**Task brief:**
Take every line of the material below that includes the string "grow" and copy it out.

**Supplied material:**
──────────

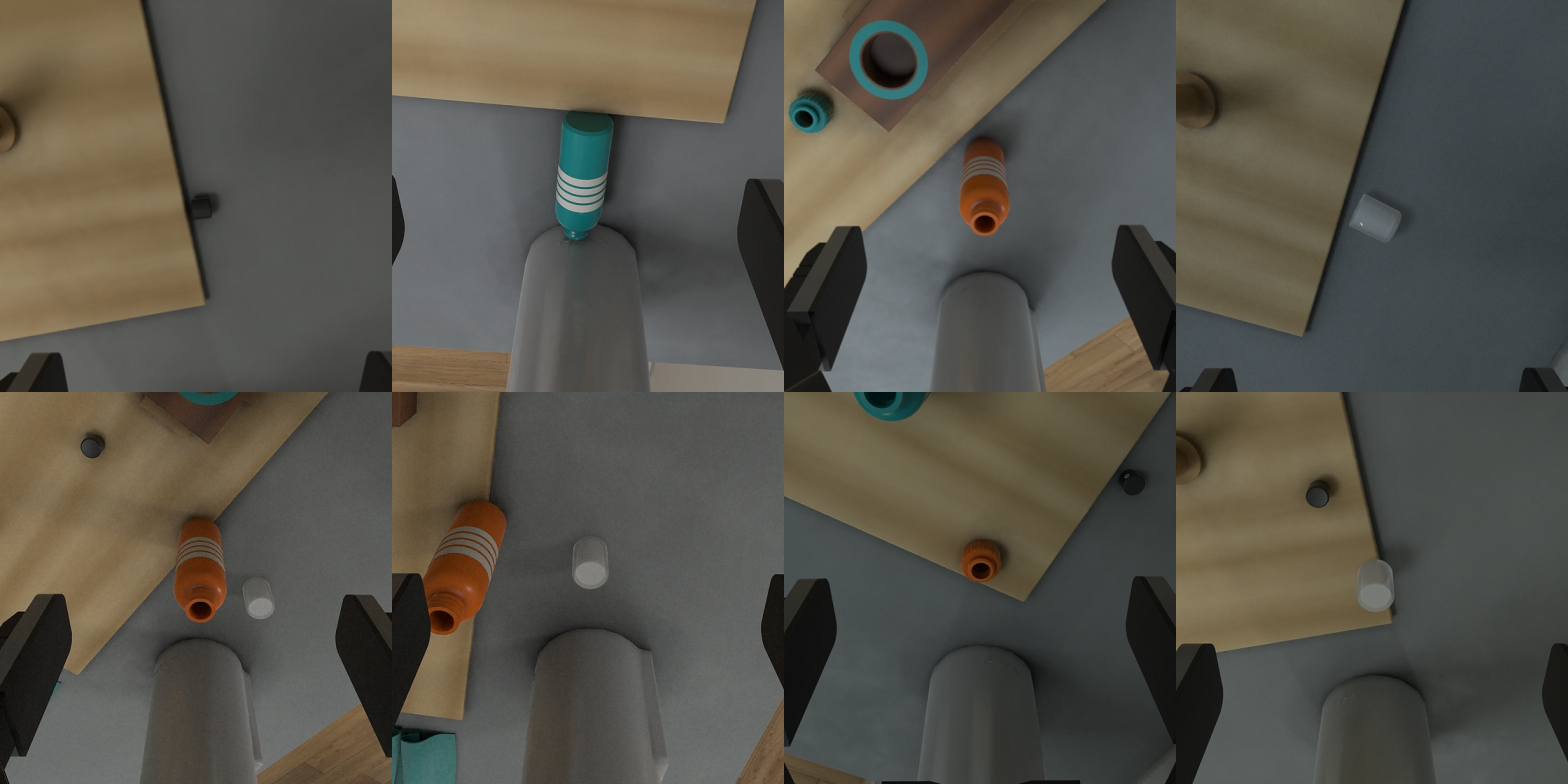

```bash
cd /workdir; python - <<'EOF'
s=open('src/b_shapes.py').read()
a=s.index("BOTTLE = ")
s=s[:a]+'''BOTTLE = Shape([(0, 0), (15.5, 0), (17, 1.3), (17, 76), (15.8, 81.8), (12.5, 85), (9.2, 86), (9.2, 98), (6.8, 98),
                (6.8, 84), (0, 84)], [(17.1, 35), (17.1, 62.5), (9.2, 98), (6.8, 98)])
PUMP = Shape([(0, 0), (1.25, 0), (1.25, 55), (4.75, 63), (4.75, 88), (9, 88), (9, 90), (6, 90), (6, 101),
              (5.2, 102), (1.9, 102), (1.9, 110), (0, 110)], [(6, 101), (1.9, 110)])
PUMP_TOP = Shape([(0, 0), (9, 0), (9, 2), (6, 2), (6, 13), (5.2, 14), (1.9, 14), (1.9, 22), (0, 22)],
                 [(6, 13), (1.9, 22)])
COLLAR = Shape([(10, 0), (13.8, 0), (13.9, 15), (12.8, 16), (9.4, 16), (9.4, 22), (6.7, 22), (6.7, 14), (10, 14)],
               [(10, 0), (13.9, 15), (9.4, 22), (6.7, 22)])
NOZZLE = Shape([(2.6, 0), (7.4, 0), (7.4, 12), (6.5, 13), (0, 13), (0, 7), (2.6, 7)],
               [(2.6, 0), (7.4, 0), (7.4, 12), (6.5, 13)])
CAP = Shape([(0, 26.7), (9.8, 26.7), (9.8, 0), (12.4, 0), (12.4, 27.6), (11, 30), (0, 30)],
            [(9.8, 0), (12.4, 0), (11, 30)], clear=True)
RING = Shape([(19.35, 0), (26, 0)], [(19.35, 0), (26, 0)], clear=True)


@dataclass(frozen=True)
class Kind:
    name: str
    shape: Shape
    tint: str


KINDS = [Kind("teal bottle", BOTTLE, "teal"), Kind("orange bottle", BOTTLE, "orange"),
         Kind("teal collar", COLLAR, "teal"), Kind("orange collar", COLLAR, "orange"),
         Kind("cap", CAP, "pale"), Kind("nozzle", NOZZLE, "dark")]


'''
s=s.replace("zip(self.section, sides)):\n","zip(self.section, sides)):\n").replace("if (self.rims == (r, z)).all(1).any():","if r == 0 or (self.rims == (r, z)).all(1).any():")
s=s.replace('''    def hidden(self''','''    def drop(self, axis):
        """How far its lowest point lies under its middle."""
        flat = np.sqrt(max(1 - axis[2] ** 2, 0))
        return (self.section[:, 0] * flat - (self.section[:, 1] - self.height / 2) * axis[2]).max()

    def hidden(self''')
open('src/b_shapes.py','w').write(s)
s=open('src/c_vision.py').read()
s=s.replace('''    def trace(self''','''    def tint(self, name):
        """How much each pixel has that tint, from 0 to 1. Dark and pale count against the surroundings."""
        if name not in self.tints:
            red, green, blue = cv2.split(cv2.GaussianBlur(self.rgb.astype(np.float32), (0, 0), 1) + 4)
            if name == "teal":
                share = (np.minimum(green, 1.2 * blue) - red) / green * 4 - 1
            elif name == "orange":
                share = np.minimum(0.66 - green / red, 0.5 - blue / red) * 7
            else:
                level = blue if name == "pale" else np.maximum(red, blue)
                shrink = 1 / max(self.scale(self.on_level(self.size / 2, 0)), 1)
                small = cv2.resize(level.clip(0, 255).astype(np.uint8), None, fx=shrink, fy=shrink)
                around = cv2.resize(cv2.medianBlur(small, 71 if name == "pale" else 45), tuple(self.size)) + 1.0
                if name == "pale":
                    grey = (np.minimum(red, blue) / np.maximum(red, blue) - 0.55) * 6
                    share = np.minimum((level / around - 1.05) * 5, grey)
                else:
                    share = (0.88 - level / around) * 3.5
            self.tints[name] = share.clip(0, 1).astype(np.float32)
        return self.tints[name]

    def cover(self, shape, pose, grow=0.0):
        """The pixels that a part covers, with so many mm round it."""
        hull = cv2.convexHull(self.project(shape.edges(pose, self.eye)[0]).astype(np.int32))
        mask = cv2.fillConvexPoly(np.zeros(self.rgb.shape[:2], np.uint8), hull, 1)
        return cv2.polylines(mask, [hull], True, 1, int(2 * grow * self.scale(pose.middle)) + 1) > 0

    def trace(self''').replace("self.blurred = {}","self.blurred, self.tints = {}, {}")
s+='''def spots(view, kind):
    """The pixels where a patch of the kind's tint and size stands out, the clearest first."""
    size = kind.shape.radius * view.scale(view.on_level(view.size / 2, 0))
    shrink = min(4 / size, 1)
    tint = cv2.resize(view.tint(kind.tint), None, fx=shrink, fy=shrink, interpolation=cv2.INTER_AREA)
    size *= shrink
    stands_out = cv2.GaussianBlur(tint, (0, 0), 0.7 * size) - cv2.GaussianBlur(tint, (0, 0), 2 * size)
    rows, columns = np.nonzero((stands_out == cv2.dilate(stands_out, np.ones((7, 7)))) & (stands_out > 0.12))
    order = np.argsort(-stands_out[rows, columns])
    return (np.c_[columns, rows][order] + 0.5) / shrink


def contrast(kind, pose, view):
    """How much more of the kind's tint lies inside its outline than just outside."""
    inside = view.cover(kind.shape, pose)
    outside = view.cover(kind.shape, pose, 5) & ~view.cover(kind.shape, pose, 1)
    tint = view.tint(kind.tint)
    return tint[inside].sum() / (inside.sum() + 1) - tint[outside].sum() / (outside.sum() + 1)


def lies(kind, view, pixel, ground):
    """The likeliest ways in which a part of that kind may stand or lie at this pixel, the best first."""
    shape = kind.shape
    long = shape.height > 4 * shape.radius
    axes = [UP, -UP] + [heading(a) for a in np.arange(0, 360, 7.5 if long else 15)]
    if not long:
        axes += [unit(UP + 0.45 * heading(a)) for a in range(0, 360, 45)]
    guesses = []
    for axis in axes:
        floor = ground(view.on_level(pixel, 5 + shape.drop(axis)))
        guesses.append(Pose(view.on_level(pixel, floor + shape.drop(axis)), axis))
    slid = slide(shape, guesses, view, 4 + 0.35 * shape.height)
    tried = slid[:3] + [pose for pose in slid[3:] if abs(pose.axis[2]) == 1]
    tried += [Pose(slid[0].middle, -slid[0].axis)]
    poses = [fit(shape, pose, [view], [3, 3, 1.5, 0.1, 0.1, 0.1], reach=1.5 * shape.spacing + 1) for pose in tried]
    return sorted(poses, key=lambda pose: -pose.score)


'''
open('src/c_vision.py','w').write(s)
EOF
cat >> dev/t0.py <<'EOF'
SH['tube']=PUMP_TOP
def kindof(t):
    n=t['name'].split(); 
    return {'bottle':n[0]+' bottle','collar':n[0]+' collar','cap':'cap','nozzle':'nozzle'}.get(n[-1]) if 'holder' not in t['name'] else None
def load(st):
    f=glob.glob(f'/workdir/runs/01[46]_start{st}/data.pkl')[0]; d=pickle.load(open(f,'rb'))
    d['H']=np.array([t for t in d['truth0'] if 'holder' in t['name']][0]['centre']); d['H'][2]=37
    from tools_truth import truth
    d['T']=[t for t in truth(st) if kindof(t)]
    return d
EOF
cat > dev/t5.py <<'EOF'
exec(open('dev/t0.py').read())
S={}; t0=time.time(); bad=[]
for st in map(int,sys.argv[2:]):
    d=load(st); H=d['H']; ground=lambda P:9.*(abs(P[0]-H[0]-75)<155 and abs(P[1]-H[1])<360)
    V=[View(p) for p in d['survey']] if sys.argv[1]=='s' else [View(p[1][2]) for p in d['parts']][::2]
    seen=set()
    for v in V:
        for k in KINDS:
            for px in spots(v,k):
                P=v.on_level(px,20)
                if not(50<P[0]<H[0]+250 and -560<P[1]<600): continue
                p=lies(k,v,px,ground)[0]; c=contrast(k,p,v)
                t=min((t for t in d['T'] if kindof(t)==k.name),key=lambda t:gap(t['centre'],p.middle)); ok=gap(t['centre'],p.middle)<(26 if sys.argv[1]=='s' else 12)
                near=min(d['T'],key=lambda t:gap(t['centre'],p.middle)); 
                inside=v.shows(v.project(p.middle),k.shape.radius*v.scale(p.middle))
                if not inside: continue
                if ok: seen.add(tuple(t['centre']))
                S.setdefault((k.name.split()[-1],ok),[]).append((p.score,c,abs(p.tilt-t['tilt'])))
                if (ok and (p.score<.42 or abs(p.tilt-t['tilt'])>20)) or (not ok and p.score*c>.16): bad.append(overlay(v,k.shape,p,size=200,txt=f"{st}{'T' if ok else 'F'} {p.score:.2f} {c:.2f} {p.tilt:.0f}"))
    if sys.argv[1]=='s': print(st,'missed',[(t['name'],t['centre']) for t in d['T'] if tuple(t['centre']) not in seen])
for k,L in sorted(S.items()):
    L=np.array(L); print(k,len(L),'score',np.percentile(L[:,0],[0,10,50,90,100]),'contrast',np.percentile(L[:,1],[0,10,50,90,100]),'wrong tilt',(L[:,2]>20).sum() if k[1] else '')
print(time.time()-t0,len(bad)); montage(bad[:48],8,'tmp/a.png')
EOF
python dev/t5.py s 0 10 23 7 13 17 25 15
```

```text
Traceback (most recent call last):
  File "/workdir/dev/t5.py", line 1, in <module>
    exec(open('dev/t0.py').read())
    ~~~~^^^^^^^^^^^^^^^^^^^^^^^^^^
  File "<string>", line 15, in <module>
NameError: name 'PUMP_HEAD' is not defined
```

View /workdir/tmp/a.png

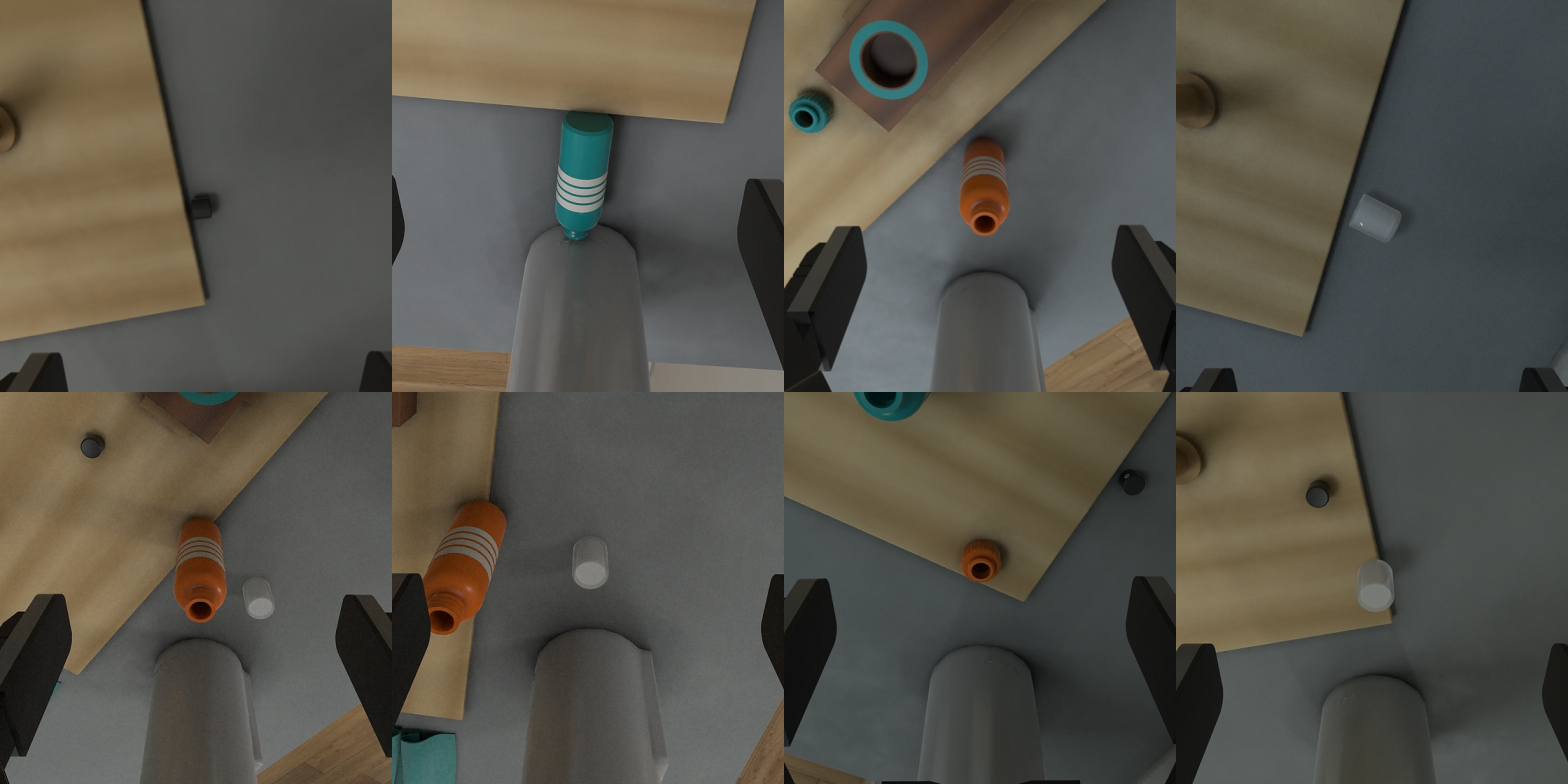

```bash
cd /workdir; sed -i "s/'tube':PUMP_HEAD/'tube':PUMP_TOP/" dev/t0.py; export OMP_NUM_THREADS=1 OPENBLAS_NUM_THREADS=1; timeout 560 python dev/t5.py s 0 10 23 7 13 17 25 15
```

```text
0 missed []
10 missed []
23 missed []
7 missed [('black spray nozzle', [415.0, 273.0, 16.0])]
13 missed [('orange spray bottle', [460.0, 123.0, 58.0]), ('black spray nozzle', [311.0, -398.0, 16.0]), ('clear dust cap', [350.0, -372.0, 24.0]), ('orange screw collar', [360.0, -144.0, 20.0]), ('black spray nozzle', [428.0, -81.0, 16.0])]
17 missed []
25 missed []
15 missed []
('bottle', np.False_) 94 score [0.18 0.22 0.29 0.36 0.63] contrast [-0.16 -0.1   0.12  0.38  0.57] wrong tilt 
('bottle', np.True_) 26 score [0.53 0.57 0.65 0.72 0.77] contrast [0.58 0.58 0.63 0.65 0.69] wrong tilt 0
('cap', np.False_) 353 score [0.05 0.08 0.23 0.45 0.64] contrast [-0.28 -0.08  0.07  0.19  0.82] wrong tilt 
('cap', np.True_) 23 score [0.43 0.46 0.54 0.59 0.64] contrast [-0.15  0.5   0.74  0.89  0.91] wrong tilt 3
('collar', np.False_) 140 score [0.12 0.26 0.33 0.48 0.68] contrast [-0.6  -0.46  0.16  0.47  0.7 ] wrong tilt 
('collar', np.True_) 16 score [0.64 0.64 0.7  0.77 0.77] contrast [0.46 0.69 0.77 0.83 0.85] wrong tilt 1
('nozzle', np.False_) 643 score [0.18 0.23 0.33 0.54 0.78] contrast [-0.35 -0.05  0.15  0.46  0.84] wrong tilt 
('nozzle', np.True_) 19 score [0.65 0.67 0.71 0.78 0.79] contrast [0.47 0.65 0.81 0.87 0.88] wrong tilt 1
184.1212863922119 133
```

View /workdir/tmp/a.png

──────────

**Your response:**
    def cover(self, shape, pose, grow=0.0):
        return cv2.polylines(mask, [hull], True, 1, int(2 * grow * self.scale(pose.middle)) + 1) > 0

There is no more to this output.